The email was titled "Jeff Epstein money."

The body:

Jeffrey money, needs to be anonymous. Thanks.

In six damning words, the leadership of MIT and the MIT Media Lab implicated themselves, and many of their collaborators, in a web of relationships founded on sex trafficking and eugenics.

It's an astonishingly revealing email. By writing "Jeffrey money, needs to be anonymous," the leadership, including MIT president L. Rafael Reif and Media Lab director Joi Ito, revealed that they knew that Jeffrey Epstein was a convicted child molester and still chose to take his money to fund the lab. They did so in a cloak-and-dagger fashion, without the knowledge or consent of their students. Further, the title of their email ("Jeff Epstein money") suggested that select members of the Media Lab, and by extension the elite American techno-counterculture that it represents, enjoyed an easy familiarity with Epstein. Yep. It's now public knowledge that such luminaries as John Brockman, Jaron Lanier, and many more (including, possibly, Stewart Brand) also rubbed shoulders with Epstein, even as he confided in them about his dream to mass-inseminate women with his sperm, letting him launder his reputation through theirs.

During the news cycle from July through October 2019, story after story broke about who had taken Epstein's money. This spreading radioactive cloud was the subject of many whispered conversations in my circles of American tech/art/media producers. Friends of friends, collaborators, even mentors were all touched by the fallout. As we processed each new shock together, we reacted with collective grief and anger. Now that we have a respite from the breaking news, I'd like to help start a broader conversation about what Epstein represents. Part of the work of talking about Jeffrey—and I don't use his first name lightly—is to situate him in a broader American cultural milieu.
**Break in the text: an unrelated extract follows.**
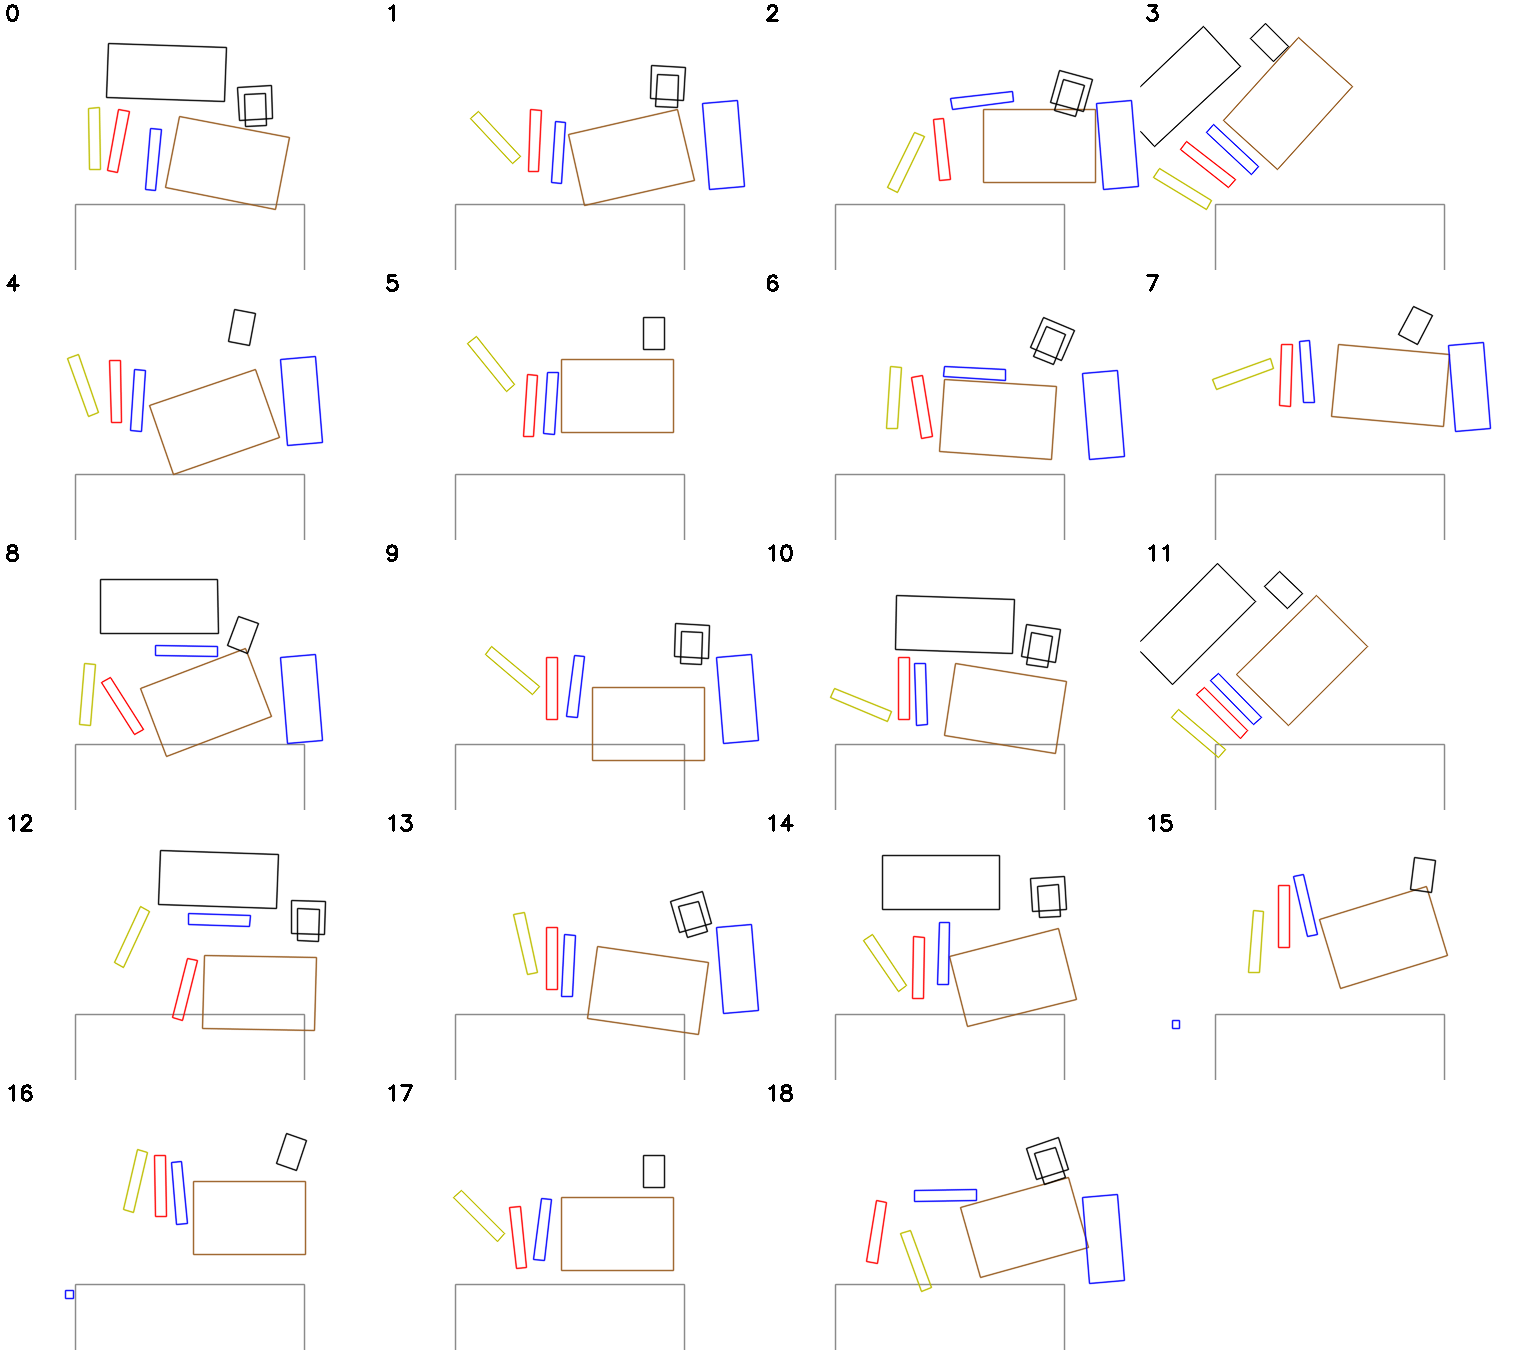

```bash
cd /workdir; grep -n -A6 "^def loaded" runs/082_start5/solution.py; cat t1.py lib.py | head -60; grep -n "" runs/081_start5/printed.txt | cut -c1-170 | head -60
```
One way to situate Epstein is to understand what Ronan Farrow would have witnessed growing up. American icon and filmmaker Woody Allen was a close friend of Epstein's, and Allen's son Ronan Farrow was the one to break the Media Lab story when the New York Times would not. A miasma of misery swirls about Allen's person. News articles document how Allen would take his seven-year-old adopted daughter into his bed under the sheets to "play," that Allen was found forcing the child's head into his crotch, that the family had to institute a rule that Allen was never to be left alone with the child. Later, when his wife at the time, Mia Farrow, adopted the young Soon-Yi Previn, Farrow found Polaroids of Previn that Allen had taken—full-body naked, she said, and each managed to contain both Previn's face and genitals. When Farrow saw Allen, she felt she was "looking straight into the face of pure evil." Allen later married Previn, effectively marrying his adopted daughter. In one of her first statements to the media about their relationship, Previn said: “I’m not a retarded little underage flower who was raped, molested, and spoiled by some evil stepfather—not by a long shot.” According to people close to the family, it's obvious that Allen had put his language into her mouth. One can only wonder about Ronan Farrow's motives for breaking the story.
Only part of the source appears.